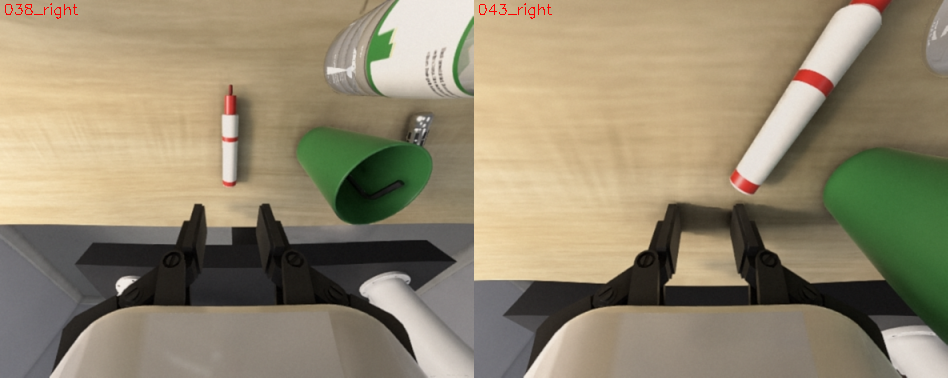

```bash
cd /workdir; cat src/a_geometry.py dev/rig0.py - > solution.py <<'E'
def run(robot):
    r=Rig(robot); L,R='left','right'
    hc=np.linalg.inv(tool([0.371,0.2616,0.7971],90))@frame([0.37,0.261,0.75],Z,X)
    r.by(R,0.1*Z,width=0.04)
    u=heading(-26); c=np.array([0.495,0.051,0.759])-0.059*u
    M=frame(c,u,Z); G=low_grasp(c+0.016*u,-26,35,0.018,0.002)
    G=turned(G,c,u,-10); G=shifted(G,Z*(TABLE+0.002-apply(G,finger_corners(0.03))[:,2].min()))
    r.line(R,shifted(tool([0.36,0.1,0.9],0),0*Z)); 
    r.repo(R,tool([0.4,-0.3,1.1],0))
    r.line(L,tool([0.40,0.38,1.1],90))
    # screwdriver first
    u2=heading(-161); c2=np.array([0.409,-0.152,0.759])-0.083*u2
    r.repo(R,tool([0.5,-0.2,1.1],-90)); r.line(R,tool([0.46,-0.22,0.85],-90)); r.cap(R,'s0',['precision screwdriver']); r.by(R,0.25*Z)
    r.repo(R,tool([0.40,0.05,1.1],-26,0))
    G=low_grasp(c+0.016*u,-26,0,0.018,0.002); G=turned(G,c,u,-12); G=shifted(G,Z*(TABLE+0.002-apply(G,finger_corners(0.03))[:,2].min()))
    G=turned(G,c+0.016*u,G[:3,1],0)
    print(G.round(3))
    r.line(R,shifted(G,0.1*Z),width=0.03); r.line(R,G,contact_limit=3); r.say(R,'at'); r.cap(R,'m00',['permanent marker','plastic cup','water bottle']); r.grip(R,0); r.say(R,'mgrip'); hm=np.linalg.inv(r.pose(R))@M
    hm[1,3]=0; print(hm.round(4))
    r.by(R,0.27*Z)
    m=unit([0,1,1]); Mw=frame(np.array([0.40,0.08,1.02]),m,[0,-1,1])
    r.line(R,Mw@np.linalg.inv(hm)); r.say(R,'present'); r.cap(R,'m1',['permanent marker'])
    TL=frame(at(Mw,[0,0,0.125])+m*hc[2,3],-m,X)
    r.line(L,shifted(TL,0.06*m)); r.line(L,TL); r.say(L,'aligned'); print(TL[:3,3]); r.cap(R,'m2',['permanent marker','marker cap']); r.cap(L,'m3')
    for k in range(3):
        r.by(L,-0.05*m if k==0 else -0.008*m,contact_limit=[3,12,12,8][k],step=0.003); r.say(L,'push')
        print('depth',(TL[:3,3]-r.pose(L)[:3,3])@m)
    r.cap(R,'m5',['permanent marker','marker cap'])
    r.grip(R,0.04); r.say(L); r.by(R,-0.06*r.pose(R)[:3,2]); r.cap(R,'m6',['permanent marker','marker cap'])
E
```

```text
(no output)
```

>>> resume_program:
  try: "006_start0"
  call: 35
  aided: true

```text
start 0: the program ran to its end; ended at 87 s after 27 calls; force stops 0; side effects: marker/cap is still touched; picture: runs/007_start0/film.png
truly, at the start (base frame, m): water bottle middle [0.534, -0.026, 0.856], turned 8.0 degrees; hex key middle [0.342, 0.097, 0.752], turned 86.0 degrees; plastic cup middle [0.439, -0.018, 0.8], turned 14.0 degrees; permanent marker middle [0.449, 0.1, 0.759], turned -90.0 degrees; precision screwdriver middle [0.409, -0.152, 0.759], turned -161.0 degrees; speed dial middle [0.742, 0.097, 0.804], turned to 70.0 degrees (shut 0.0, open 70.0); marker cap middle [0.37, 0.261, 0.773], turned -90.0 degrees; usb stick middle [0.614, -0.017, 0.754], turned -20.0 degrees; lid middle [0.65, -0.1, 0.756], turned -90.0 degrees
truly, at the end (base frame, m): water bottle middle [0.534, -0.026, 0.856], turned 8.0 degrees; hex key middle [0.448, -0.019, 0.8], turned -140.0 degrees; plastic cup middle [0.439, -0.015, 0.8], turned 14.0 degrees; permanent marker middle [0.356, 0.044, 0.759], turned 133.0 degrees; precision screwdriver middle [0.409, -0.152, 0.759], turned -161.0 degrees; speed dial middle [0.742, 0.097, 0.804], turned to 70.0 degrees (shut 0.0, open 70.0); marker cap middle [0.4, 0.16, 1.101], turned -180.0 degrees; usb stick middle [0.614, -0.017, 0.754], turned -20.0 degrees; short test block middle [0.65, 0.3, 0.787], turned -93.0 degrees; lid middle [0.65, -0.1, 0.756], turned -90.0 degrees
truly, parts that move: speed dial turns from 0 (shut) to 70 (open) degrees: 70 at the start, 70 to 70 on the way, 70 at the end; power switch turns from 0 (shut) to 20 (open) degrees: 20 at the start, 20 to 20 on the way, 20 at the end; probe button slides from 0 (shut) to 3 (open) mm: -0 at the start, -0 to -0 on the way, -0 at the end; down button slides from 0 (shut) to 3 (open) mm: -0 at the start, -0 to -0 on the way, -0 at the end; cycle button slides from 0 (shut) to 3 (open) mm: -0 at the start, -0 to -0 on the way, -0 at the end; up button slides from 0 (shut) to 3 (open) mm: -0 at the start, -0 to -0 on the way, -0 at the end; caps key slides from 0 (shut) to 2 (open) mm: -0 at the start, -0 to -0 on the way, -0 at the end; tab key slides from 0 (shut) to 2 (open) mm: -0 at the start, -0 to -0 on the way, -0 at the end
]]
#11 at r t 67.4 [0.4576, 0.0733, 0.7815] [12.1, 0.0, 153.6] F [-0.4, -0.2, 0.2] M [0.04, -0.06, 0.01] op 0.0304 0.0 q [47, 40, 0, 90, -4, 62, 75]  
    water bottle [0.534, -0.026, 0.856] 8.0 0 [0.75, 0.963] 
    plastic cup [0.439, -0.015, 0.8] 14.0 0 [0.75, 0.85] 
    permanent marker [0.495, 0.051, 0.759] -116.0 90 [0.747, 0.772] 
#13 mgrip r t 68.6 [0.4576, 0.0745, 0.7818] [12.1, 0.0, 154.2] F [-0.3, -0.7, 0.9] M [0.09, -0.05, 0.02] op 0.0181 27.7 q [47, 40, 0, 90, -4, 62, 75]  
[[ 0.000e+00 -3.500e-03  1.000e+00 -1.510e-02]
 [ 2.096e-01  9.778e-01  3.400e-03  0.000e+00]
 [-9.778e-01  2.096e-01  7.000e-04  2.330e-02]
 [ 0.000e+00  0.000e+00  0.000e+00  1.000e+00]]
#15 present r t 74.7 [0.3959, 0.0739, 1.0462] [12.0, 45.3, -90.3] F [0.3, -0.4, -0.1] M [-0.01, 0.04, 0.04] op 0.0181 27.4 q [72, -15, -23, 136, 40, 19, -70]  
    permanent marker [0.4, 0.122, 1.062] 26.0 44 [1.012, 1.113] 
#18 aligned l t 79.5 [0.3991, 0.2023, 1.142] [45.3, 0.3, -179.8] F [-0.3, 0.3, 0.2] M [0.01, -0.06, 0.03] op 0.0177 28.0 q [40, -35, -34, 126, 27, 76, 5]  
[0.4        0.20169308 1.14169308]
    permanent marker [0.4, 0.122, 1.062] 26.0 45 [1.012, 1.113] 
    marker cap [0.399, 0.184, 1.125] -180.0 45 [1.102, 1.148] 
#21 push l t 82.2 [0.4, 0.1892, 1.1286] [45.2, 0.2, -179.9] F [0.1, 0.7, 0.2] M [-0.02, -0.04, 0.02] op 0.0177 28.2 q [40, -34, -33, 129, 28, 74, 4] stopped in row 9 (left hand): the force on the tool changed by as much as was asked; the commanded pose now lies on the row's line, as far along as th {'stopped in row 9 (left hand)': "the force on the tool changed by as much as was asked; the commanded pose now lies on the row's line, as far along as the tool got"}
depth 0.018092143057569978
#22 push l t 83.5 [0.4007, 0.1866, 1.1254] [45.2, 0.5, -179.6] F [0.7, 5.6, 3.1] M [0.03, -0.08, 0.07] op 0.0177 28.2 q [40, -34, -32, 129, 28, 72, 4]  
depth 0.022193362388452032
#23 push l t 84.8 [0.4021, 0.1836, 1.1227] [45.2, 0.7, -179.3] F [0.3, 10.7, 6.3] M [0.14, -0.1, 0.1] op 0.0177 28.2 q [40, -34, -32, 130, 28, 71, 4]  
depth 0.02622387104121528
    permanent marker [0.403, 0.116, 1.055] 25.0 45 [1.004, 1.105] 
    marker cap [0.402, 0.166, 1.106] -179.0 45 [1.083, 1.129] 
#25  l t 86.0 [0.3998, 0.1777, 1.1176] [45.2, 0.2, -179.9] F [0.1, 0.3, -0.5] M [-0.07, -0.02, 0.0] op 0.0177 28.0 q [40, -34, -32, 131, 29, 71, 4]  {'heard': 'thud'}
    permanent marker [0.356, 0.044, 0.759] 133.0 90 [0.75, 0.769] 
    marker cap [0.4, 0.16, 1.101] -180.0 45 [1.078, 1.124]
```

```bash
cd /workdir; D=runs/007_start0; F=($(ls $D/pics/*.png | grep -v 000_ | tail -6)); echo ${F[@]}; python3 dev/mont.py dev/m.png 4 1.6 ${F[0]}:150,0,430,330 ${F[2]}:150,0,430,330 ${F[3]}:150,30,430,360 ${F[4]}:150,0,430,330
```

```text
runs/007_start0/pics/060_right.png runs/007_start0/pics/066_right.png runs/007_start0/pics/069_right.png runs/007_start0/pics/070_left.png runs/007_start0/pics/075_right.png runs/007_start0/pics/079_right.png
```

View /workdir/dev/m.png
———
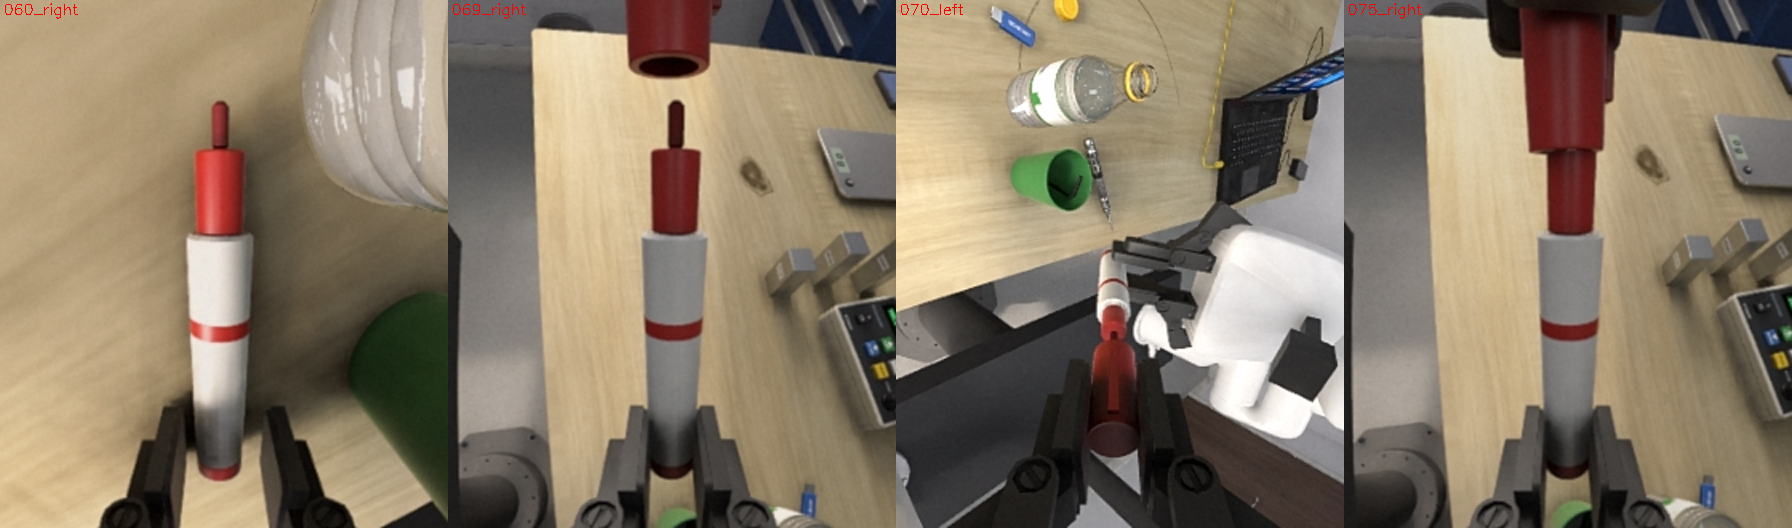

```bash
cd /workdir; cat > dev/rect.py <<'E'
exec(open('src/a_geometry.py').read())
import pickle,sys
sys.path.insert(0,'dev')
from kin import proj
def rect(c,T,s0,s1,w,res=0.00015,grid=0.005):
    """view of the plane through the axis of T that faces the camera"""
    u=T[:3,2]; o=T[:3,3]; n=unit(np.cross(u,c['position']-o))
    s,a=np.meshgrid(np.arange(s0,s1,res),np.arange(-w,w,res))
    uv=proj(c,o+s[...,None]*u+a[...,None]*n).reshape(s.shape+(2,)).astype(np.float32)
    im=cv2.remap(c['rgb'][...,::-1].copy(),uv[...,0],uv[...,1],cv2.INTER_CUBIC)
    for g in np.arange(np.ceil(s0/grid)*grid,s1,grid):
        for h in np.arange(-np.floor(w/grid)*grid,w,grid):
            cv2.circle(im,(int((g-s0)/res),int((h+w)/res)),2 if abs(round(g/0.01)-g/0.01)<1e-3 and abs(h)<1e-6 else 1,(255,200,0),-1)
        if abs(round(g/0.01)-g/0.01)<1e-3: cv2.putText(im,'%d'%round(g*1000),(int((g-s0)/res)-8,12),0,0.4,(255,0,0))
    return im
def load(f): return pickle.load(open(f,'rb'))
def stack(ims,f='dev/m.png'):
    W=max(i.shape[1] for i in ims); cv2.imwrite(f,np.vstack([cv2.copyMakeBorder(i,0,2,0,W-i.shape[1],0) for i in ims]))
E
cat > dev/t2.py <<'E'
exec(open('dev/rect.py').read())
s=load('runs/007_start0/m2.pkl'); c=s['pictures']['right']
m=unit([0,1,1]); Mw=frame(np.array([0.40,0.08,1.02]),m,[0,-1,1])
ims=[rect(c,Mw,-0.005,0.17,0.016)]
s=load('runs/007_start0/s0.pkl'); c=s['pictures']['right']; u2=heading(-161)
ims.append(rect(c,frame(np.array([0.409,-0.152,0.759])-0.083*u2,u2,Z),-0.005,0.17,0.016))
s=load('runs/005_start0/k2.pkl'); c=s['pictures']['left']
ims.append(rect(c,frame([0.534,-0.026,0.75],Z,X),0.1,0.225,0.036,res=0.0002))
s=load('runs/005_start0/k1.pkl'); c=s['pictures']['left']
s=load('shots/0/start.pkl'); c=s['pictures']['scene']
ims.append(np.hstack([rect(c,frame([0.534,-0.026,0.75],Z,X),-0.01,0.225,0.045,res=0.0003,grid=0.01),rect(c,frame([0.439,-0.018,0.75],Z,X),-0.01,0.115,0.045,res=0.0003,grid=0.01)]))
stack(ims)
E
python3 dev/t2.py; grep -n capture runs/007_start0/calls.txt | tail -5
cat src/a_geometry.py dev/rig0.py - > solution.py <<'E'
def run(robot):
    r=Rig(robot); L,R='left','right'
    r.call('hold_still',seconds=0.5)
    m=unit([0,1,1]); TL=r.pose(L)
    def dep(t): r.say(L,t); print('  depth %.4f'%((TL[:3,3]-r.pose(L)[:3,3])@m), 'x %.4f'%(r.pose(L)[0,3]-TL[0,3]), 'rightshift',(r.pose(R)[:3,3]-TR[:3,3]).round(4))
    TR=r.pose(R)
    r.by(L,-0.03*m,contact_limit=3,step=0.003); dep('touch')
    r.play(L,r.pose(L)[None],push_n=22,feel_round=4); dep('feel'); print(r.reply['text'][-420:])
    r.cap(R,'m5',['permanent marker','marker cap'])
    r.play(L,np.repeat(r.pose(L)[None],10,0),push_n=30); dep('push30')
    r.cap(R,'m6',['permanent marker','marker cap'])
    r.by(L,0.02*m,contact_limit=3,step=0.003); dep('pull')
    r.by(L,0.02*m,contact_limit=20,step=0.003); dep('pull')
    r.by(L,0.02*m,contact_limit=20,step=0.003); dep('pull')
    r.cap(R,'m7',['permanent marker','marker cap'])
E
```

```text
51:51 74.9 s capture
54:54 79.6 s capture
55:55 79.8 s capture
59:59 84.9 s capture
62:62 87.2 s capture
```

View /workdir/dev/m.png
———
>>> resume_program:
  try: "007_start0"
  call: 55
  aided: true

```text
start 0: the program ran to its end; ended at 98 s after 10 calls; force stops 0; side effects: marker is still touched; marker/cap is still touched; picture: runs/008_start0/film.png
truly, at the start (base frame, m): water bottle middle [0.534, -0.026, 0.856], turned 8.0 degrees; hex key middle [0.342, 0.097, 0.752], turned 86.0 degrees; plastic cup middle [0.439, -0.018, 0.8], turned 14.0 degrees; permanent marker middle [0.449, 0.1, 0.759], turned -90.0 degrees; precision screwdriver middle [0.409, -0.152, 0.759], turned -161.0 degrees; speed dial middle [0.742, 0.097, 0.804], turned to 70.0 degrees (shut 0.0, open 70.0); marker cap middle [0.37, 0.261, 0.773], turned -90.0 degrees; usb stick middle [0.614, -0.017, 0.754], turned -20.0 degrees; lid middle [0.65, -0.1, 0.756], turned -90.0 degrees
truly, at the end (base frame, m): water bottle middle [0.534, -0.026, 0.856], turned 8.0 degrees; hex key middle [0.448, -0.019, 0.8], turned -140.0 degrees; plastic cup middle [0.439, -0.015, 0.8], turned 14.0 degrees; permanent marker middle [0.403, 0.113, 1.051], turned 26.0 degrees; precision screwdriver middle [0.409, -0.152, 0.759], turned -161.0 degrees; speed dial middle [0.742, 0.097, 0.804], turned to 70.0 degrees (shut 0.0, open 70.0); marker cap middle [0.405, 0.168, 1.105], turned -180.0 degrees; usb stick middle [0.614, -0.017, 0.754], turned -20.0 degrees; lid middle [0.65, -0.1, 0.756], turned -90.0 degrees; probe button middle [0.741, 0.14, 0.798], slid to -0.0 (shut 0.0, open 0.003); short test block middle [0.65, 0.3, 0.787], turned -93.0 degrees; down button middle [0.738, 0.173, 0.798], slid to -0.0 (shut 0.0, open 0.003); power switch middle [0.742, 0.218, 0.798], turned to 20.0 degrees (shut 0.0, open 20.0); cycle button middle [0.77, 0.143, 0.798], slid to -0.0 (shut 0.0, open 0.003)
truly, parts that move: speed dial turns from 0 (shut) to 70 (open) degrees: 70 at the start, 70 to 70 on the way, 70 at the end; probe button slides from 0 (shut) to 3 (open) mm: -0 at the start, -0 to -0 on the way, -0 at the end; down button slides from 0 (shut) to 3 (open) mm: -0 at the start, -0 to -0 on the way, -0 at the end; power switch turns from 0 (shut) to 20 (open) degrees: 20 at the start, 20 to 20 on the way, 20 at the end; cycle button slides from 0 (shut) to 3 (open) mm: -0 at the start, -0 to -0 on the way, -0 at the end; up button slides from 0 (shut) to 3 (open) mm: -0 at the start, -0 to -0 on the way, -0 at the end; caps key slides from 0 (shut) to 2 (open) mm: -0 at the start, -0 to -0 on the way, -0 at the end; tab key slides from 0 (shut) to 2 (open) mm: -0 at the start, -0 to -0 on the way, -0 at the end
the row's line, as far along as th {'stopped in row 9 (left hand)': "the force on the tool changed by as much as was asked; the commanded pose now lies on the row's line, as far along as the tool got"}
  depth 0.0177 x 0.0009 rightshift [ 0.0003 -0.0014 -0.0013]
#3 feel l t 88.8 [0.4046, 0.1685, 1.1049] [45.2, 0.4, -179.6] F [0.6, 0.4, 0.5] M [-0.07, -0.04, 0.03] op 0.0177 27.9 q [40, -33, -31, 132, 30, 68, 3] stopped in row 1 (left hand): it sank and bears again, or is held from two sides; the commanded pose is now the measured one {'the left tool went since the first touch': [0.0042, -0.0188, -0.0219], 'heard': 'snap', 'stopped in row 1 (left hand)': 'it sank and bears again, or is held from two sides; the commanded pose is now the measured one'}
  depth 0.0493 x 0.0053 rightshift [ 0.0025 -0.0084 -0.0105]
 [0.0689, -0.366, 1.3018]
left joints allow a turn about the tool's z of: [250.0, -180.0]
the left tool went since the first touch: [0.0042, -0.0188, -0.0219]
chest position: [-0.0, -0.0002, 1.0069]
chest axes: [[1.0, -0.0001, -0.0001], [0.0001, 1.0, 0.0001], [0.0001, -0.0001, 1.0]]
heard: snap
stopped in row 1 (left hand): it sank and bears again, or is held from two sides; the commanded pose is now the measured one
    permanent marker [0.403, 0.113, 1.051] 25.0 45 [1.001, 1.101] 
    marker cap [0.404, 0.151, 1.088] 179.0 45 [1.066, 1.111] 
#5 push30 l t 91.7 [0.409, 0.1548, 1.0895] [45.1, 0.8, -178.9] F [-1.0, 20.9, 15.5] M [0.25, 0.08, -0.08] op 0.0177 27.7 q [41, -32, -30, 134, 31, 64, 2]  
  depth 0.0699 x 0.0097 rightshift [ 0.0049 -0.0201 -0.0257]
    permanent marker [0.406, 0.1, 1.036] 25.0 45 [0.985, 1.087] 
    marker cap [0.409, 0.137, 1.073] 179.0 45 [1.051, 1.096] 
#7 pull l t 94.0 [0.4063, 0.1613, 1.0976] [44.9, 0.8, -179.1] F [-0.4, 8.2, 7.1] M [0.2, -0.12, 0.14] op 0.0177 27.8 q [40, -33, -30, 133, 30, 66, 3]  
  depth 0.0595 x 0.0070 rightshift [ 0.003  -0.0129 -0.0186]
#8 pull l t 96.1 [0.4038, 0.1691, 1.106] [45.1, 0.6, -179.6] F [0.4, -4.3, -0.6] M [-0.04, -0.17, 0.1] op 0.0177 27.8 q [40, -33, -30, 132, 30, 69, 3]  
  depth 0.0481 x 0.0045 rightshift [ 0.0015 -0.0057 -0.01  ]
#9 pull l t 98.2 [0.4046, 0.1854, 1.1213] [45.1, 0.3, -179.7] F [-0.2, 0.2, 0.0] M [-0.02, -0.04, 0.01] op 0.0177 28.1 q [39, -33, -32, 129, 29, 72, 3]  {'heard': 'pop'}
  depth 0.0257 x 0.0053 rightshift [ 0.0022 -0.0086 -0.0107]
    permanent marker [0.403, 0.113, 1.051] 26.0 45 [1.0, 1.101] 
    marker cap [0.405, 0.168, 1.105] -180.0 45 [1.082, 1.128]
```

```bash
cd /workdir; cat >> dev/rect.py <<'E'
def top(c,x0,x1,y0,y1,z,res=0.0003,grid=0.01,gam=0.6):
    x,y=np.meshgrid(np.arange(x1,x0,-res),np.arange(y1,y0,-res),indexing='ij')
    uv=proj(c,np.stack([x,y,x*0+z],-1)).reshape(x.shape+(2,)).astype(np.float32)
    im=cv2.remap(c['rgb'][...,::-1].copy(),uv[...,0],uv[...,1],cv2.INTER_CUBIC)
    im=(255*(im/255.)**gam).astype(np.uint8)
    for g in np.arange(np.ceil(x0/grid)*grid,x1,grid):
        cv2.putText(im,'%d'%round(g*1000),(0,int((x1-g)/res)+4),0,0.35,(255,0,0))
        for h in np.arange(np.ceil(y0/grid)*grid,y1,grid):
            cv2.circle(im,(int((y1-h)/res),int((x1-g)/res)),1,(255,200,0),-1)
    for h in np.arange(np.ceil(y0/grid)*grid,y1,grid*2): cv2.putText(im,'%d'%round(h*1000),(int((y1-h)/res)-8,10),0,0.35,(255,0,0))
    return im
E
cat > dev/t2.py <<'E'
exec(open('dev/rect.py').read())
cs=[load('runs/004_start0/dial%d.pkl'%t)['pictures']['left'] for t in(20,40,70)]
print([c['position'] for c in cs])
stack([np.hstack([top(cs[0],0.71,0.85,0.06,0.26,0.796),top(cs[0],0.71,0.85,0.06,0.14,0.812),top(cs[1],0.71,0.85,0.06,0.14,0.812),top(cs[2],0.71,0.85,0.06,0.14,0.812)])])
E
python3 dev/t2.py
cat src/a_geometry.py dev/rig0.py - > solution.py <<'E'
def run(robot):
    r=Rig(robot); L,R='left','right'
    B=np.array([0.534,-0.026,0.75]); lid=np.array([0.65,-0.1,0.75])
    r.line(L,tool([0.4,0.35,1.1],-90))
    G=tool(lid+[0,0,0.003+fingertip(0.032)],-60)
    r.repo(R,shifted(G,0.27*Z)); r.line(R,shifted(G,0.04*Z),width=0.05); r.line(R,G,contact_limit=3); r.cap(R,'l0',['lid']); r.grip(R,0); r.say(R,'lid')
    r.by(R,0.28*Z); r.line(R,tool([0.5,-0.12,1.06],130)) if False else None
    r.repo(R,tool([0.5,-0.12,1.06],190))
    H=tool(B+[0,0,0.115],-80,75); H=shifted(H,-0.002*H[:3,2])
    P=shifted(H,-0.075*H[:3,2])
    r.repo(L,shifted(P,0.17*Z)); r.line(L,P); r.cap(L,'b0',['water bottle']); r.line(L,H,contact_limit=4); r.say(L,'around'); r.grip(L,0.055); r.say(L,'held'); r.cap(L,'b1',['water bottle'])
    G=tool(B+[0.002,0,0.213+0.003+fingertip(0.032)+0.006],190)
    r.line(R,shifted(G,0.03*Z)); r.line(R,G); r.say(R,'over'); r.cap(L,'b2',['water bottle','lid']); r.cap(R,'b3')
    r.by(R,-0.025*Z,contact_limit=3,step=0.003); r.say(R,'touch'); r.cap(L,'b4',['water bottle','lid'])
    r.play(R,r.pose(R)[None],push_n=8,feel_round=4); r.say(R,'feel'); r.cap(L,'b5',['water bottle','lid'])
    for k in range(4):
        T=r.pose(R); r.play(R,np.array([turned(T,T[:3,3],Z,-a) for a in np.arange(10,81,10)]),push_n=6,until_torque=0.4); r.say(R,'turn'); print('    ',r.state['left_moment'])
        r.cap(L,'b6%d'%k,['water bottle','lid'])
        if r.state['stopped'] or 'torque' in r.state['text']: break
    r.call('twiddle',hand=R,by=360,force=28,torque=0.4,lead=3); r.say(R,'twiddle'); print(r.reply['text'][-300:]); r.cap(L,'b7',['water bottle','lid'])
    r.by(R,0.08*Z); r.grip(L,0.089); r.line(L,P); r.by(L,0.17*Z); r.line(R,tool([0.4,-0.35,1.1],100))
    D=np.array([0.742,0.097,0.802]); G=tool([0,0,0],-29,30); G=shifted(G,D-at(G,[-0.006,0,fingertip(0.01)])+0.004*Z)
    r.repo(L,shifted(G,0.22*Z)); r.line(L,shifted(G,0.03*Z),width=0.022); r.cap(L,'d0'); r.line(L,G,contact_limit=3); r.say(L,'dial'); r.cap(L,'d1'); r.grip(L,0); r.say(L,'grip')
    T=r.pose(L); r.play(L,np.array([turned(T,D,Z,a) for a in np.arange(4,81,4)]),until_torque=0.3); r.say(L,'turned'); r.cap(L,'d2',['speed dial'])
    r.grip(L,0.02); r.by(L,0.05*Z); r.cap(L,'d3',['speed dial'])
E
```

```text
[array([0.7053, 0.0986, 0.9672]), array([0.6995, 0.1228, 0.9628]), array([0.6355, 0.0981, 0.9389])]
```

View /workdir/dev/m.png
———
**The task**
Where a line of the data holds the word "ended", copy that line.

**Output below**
start 0: the program ran to its end; ended at 87 s after 27 calls; force stops 0; side effects: marker/cap is still touched; picture: runs/007_start0/film.png
start 0: the program ran to its end; ended at 98 s after 10 calls; force stops 0; side effects: marker is still touched; marker/cap is still touched; picture: runs/008_start0/film.png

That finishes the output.